Le sumo japonais restera-t-il inébranlable face à la première femme Premier ministre?
La Première ministre japonaise montera-t-elle sur le "ring"? Le monde du sumo pourrait être ébranlé ce mois-ci si Sanae Takaichi remettait un trophée sur le dohyo, monticule de terre où se déroulent les combats, et où les femmes ont interdiction de poser le pied.
Voici ce qu'il faut savoir sur cette tradition japonaise et les précédentes tentatives par des femmes de renverser ce tabou.
- Quelle est cette tradition?
Les origines du sumo, né de rites religieux shinto, remontent à plus de 2.000 ans, selon certains historiens. L'interdiction pour les femmes de monter sur le dohyo trouve son origine dans la croyance selon laquelle le sang menstruel souillerait sa pureté.
Le vainqueur de chaque tournoi de sumo professionnel, qui ont lieu six fois par an au Japon, se voit remettre la "Coupe du Premier ministre".
Ce trophée en argent est habituellement remis par un membre du gouvernement japonais, mais il arrive que le Premier ministre monte lui-même sur le dohyo pour le remettre.
En 2019, le président américain Donald Trump, en visite au Japon, avait présenté la coupe au vainqueur.
L'accession aux responsabilités de Mme Takaichi, devenue en octobre la première femme Premier ministre du Japon, interroge sur l'avenir de cette tradition.
- Y a-t-il des précédents?
Le sumo amateur compte bien des catégories féminines mais le sumo professionnel, pratiqué uniquement au Japon, est réservé aux lutteurs masculins.
En 1990, Mayumi Moriyama, première femme - et la seule à ce jour - à occuper le poste de secrétaire général du gouvernement nippon, a émis le souhait de remettre la coupe, mais a essuyé un refus de la part de l'Association japonaise de sumo (AJS).
Dix ans plus tard, la gouverneure d'Osaka, Fusae Ota, s'est également vu opposer un refus.
En 2018, lors d'une tournée régionale des lutteurs de sumo, le maire d'une ville a perdu connaissance alors qu'il prononçait un discours sur le dohyo. Deux femmes présentes sur place se sont précipitées sur le monticule d'argile pour lui porter secours mais un responsable leur a intimé l'ordre d'en redescendre.
L'AJS a plus tard présenté ses excuses pour cette "réponse inappropriée dans une situation de vie ou de mort".
Quelques jours plus tard, une femme maire d'une autre ville étape de la tournée a dû prononcer son discours sur une petite estrade distincte du dohyo.
- Qui est Sanae Takaichi?
La Première ministre japonaise est une personnalité aux positions nationalistes qui se rend régulièrement au sanctuaire shinto de Yasukuni, considéré comme un symbole du passé militariste du Japon.

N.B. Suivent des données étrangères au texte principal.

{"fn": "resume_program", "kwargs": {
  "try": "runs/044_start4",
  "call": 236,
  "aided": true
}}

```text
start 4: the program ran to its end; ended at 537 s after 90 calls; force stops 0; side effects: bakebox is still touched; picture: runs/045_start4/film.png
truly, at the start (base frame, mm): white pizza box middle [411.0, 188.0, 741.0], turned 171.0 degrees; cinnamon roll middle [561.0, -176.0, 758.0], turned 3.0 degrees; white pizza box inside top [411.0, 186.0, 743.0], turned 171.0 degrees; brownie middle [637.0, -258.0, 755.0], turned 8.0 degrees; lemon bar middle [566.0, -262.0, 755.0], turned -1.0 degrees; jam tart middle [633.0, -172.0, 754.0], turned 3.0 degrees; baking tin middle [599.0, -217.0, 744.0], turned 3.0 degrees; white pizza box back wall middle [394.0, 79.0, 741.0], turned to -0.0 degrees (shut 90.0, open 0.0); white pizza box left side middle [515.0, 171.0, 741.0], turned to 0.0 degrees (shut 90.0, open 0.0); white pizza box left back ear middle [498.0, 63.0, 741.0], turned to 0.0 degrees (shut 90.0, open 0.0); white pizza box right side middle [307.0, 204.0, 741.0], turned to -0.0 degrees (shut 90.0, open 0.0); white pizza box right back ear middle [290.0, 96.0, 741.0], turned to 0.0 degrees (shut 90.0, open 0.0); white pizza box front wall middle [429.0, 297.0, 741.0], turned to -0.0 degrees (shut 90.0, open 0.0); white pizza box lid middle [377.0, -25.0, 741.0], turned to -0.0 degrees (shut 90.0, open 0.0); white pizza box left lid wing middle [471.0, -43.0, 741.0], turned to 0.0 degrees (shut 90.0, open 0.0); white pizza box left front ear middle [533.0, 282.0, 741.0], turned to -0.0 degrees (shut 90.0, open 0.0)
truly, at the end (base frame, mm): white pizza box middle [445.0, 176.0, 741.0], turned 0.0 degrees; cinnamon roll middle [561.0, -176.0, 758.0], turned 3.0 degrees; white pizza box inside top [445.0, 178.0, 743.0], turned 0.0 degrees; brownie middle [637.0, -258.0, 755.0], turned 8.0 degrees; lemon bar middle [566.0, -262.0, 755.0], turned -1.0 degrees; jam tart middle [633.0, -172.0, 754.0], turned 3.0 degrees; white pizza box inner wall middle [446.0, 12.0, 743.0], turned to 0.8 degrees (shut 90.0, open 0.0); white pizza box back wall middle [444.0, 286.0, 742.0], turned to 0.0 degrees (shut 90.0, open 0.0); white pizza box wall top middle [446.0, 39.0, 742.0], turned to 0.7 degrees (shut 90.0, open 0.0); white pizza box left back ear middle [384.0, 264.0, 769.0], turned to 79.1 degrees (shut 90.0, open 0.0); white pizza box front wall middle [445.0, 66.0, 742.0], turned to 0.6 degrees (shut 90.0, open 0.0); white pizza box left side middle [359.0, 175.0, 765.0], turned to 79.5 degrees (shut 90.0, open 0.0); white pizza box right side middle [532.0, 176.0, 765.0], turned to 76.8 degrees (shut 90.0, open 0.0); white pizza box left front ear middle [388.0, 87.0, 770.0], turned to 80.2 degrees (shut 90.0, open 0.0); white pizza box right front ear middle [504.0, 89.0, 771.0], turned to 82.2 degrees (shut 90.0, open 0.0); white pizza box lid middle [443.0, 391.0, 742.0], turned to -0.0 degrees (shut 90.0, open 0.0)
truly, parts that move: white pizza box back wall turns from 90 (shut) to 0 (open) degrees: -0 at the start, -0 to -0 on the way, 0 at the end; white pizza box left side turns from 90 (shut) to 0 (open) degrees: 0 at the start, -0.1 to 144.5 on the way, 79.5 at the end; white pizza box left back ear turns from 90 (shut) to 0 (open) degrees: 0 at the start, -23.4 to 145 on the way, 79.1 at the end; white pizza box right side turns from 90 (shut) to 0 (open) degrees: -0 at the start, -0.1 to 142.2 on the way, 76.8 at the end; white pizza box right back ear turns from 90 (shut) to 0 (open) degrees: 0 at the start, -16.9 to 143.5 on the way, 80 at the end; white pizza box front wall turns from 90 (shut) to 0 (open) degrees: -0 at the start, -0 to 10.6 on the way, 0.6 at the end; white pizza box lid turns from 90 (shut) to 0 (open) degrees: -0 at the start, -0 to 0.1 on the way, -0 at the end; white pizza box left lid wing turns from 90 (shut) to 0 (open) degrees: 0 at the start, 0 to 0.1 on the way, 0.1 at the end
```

Conservatrice sur les sujets de société, elle s'oppose notamment à la révision d'une loi du XIXe siècle qui exige des couples mariés qu'ils partagent le même nom de famille, généralement celui de l'homme.
Elle soutient une succession impériale réservée aux hommes, et n'a nommé que deux femmes à son gouvernement, malgré sa promesse d'un équilibre entre les genres "à la scandinave".
- Les choses vont-elles changer?
Jusqu'à présent, Mme Takaichi ne s'est pas exprimée sur la remise du trophée de sumo.
Et le secrétaire général du gouvernement nippon Minoru Kihara, interrogé cette semaine sur les intentions de la dirigeante à cet égard, a répondu qu'aucune décision n'avait été prise.
"La Première ministre Takaichi souhaite préserver les traditions de la culture du sumo", a-t-il ajouté.
L'AJS est également restée discrète sur cette question, se bornant à déclarer qu'elle considérait de son "devoir de préserver la culture traditionnelle du sumo".
Le tournoi de sumo actuellement en cours à Fukuoka, dans le sud-ouest du pays, doit se terminer le 23 novembre.